If you’re struggling, tell someone you trust. Trevor didn’t do that. In fact, I am ashamed to admit, I had no idea. He was artistic and could be temperamental, so I just assumed… anyway, holding onto survivor’s guilt does no good. In fact, those close to someone who’s committed suicide are at higher risk themselves. This has made me a little hyper-sensitive with my children.
I’ve done my fair share of research on suicide lately. Did you know it’s the 10th leading cause of death in the United States? That likely has escalated after recent events in our country. If you or someone you love has thought about suicide, there is help. You can contact the National Suicide Prevention Hotline (Lifeline) at (800) 273-TALK (8255).

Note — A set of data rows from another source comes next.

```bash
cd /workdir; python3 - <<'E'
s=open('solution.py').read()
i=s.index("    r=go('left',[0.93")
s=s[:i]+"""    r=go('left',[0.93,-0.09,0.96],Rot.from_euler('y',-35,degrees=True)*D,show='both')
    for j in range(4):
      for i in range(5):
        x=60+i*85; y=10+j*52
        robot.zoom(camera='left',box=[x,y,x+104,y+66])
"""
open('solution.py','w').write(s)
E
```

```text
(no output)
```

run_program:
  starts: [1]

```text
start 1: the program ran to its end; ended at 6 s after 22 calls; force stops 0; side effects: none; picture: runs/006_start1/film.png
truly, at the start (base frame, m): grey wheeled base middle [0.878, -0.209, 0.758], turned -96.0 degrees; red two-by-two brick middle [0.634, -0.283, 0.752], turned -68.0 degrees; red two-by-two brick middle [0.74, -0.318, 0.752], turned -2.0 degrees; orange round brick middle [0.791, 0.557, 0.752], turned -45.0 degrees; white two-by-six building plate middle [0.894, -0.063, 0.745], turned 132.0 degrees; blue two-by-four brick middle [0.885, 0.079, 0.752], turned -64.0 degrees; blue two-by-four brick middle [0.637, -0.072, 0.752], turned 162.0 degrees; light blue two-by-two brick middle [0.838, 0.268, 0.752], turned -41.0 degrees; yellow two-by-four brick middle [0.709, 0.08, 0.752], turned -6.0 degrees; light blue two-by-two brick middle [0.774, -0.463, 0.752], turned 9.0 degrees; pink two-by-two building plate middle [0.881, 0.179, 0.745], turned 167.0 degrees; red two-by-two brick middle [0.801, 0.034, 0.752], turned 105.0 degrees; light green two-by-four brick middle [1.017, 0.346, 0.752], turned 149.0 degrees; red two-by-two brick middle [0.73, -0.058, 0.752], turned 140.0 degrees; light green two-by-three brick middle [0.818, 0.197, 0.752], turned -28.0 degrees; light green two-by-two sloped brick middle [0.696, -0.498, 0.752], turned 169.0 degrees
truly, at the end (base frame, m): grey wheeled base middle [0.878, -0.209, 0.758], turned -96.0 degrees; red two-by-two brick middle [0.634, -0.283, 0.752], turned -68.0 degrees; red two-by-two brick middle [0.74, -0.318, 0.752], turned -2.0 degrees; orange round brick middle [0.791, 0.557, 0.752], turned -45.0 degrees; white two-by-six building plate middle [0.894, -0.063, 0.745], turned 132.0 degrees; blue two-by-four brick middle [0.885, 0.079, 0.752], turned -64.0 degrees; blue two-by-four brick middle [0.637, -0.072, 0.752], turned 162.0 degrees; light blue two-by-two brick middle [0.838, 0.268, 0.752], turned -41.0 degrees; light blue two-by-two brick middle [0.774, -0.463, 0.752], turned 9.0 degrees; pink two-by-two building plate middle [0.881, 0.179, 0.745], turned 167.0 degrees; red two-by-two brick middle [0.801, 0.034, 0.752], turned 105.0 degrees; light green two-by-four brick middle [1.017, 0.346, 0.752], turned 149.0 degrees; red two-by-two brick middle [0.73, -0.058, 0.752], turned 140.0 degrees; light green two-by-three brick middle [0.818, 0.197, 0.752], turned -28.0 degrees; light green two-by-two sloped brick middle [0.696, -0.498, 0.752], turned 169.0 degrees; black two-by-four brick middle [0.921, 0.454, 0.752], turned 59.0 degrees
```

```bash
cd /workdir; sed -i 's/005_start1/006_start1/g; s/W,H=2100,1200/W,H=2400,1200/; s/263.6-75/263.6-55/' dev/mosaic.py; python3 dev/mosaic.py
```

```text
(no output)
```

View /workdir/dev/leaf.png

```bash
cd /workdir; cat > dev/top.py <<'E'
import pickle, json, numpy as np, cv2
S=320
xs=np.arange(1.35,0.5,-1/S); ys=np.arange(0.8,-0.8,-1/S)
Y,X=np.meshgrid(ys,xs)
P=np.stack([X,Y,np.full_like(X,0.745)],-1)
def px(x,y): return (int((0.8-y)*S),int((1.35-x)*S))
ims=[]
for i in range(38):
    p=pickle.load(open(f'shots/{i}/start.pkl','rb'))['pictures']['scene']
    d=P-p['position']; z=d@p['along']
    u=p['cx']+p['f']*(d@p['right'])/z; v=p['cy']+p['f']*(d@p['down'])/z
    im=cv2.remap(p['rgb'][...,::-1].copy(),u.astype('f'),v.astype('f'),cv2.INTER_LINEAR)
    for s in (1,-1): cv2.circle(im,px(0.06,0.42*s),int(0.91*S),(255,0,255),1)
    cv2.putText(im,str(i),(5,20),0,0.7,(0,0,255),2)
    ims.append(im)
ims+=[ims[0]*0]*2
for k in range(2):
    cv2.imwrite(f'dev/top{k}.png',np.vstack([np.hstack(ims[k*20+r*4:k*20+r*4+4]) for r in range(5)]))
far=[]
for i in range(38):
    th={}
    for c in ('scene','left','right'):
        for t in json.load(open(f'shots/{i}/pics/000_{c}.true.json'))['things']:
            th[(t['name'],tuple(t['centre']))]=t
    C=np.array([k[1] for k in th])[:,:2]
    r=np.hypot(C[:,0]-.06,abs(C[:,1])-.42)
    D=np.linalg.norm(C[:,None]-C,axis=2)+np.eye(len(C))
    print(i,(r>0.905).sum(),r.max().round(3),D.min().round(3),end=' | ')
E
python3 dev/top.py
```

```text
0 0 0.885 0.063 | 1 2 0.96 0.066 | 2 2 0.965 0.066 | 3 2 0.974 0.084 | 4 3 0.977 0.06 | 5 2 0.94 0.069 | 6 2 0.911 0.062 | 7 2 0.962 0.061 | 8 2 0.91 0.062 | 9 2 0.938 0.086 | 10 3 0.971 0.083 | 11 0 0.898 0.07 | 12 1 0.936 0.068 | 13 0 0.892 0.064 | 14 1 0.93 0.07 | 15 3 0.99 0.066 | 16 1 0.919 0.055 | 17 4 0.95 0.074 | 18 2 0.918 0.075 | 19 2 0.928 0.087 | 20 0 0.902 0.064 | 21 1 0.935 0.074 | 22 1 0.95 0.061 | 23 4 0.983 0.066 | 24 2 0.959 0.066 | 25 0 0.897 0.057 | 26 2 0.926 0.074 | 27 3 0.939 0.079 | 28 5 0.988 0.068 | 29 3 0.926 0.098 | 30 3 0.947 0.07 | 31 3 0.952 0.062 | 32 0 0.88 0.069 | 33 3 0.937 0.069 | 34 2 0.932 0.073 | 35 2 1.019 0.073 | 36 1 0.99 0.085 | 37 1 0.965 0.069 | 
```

Our story isn’t really about suicide, though. It’s about the struggle to come together as a family when we’re missing a vital component. We don’t work as well—like a chair with only three legs. The boys are angry, especially Eli. He doesn’t understand why his dad isn’t coming back. Josh, well, he understands how unfair it is. And Emily? She needs someone to take it out on, and I’m it. But we’re getting by. In fact, it’s drawn us all closer to each other and closer to the Lord. We’ve discovered a strength beyond anything we’d expected, and I know that strength doesn’t come from us.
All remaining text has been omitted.